This story follows Amal, a young girl in Jordan who is very best friends with her cousin Omar. They write each other secret notes in English (when they only know a few words) and she falls in love with him. Unfortunately, it is improper for the two to spend any time alone together once Amal becomes "a woman" and they go several years without knowing or seeing each other. As an young adult in her parent's house, Amal finds Omar on Facebook. She starts a correspondence with him. She sees he has scanned and uploaded a photo of the two of them from childhood and used it as one of his profile pictures. Amal gets emboldened and pursues him with a mixture of reserve and rebellion. Chammah captures perfectly the nuance of desire and love that Amal has for Omar as she grows up as a conservative, innocent, and relatively shy woman.

Goldenhawk ★★★

2.5 stars rounded up. At Dinara's job, layoffs and firings have become rampant, but her narrow focus and hard work keeps her job. She adapts well to the needs of the company. But her coworkers suspect she is kept on as a "diversity hire" because she's a woman. Dinara keeps all information about herself close to the chest, even from the reader. One day Dinara joins the rest of the men she works with staring out the window at a hawk. Dinara suspects it is a "goldenhawk," like the street name close to her, because of its gold feathers. A coworker insists she is wrong; no such thing exists, he says, and it must be a red-tailed hawk. Dinara lets him believe he is right, but knows he is wrong. At the end of the day, she spies the goldenhawk's nest and knows she will keep its secret in the same way she keeps her own. The writing is good here, but because we know so little about Dinara and because so little happens, I feel it will not stick with me as long as some of the other stories in here. However, the more I have thought about it since reading it, the more I think I like it.
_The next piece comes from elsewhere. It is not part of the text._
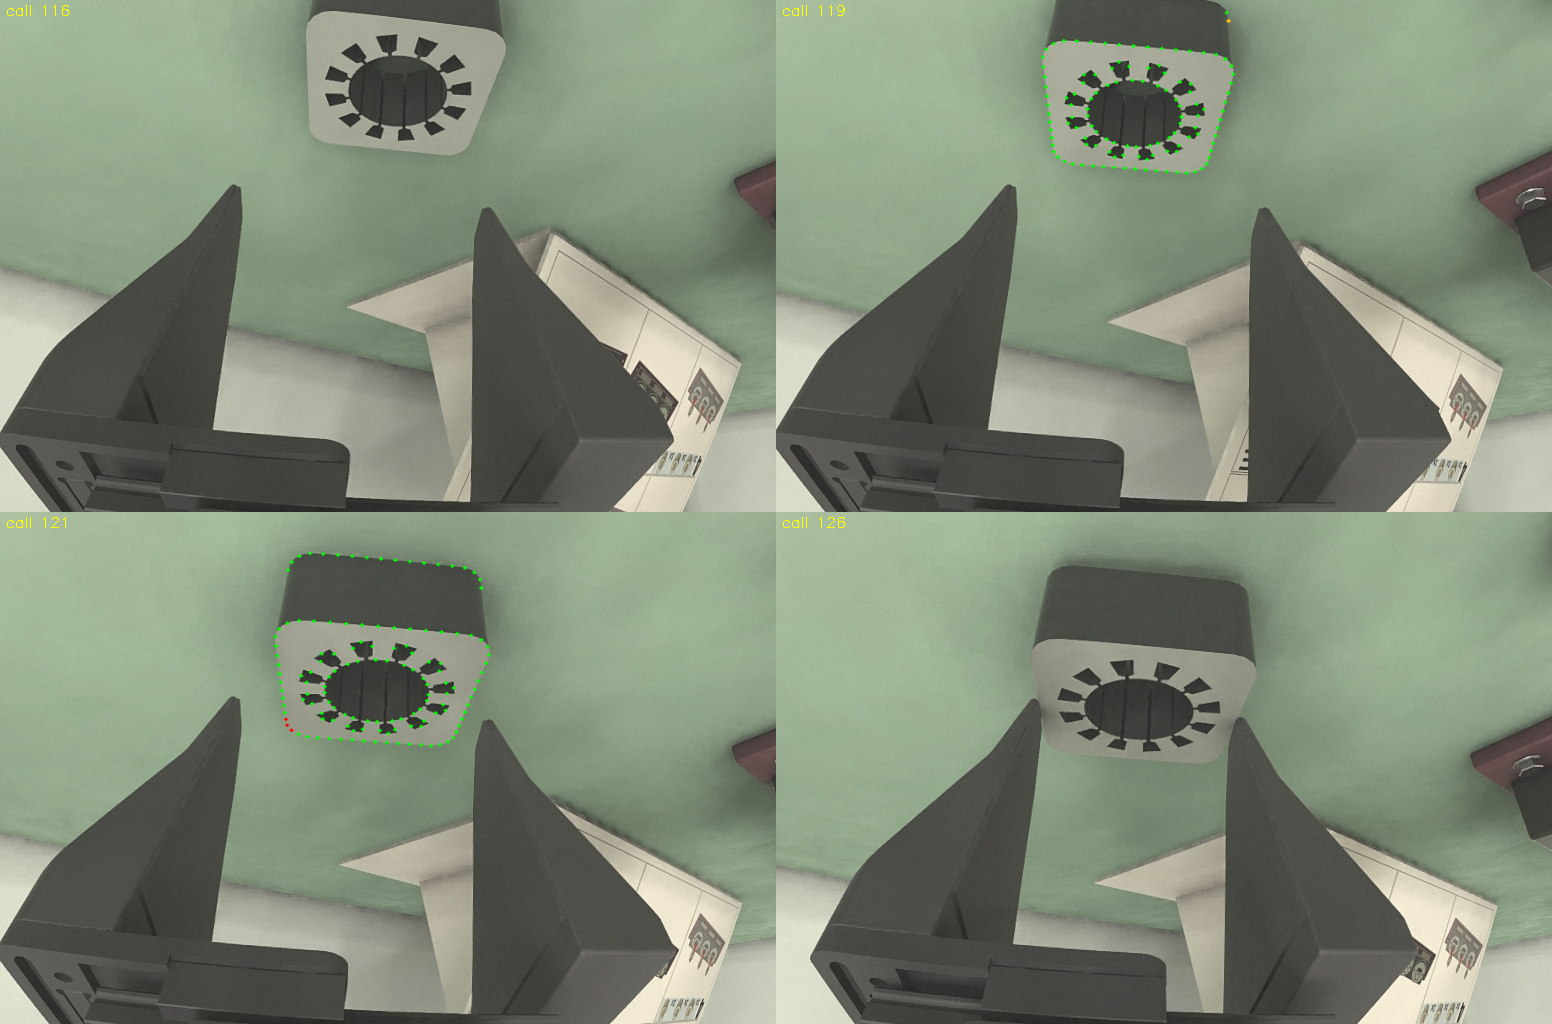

1000-Year-Old Ghosts ★★★★★
Katie is a young girl who learns from her Popo (grandmother) how to pickle memories so that she can forget. Their obsession over pickling all kinds of memories upsets Katie's mother, who insists that remembering is good even when it is painful. The narrative is interwoven with some of Popo's memories throughout her life that even she cannot truly remember now. This story is not only beautifully written, but captures the pain of remembering, the pain of forgetting, and the difficulty of straddling two different cultures. How do we remember our past, our homeland, ourselves, and not yearn for it?

Edwin Chase of Nantucket by Ben Shattuck ★★★★★
This was not a story I expected to like. When in the second paragraph I learned it was set in 1796 in Nantucket, I was like, "Uggggggh, this is so not my jam." But damn. Shattuck's writing style and his ability to make things beautiful, curious, and tender totally worked for me. At the end, I was pleasantly surprised to find that this is a chapter from a novel Shattuck is working on. I'll definitely be reading it. One of the best most beautiful passages is when Edwin prepares dinner for his mother and the two mysterious guests:

"Why is it that you do all the cooking here?" Will said.

Because my father had started lining up his fingernail clippings on the mantel. Because he'd sometimes walk outside without his shoes. Because he'd leave me and Laurel alone for hours while he walked. I'd followed him a few times. Mostly he'd just go until he found a spot out of the wind, sit down, and do nothing, miss dinner. She, at first, had gone looking for him. but then, one night, she said to me when I returned from the saltworks, "I don't care what you eat, but I'm not cooking anymore." She put her mother's cookbook for me on the table. She might have a pickled beet for dinner. Or a boiled egg. A handful of nuts.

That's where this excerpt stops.